Nuclear Ca(2+) transients were also observed
in tobacco BY-2 cells. The Ca(2+) response was more pronounced in roots than in shoots and involved Ca(2+) uptake from the extracellular space as revealed by inhibitor studies. Inhibition www.selleckchem.com/products/GSK461364.html of the Ca(2+) response by staurosporine and the refractory nature of the Ca(2+) elevation suggest that a receptor may be involved. The CWE does not stimulate H(2)O(2) production and the activation of defence gene expression, although it led to phosphorylation of mitogen-activated protein kinases (MAPKs) in a Ca(2+)-dependent manner. The involvement of MAPK6 in the mutualistic interaction was shown for an mpk6 line, which did not respond to P. indica. Thus, Ca(2+) is likely to be an early signalling component in the mutualistic interaction
between P. indica and Arabidopsis or tobacco.”

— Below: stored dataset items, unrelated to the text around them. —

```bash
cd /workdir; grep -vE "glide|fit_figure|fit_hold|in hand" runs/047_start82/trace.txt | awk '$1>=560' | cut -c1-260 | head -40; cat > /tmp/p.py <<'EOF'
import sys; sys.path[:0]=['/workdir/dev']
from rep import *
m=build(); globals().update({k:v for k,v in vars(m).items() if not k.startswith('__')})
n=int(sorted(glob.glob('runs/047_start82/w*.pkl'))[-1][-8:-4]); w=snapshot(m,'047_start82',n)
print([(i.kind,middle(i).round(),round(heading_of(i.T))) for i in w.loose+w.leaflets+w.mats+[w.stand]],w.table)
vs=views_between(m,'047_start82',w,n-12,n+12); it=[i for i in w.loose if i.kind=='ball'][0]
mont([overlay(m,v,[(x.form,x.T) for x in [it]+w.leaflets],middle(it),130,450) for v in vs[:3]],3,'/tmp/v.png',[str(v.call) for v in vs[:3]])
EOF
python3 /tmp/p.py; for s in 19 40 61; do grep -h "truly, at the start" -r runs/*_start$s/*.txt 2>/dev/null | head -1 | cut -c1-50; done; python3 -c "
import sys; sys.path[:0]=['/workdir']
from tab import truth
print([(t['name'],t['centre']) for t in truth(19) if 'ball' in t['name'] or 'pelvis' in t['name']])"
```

“A new glycomonomer, 3-acrylamido-3-deoxy-1,2:5,6-di-O-isopropylidene-alpha-D-glucofuranose, was synthesized from D-glucose. This monomer was homo-polymerized and copolymerized with N-isopropylacrylamide in different compositions by free-radical polymerization. The composition of the copolymer was determined with (1)H-NMR spectroscopy. On acid hydrolysis, water-soluble deprotected copolymers were obtained. The protected and deprotected copolymers showed a sharp cloud-point temperature. A linear correlation was obtained between the lower critical solution selleck kinase inhibitor temperatures and the concentration of glycomonomer in the copolymers (C) 2008 Wiley Periodicals, Inc. J Appl Polym Sci 111: 2607-2615, 2009″
“P>Stomatal closure in response to abscisic acid depends on mechanisms that are mediated by intracellular [Ca2+] ([Ca2+](i)), and also on mechanisms that are independent of [Ca2+](i) in guard
cells. In this study, we addressed three important questions with respect to these two predicted pathways in Arabidopsis thaliana. (i) How large is the relative abscisic acid (ABA)-induced stomatal closure response in the [Ca2+](i)-elevation-independent pathway? (ii) How do ABA-insensitive mutants affect the [Ca2+](i)-elevation-independent pathway? (iii) Does ABA selleckchem enhance (prime) the Ca2+ sensitivity of anion and inward-rectifying K+ channel regulation? We monitored stomatal responses to ABA while experimentally inhibiting [Ca2+](i) elevations and clamping [Ca2+](i) to resting levels. The absence of [Ca2+](i) elevations was confirmed by ratiometric [Ca2+](i) imaging experiments. ABA-induced stomatal closure in the absence of [Ca2+](i) elevations above the physiological resting [Ca2+](i) showed only approximately 30% of the normal stomatal closure response, and was greatly slowed compared to the response in the presence of [Ca2+](i) elevations.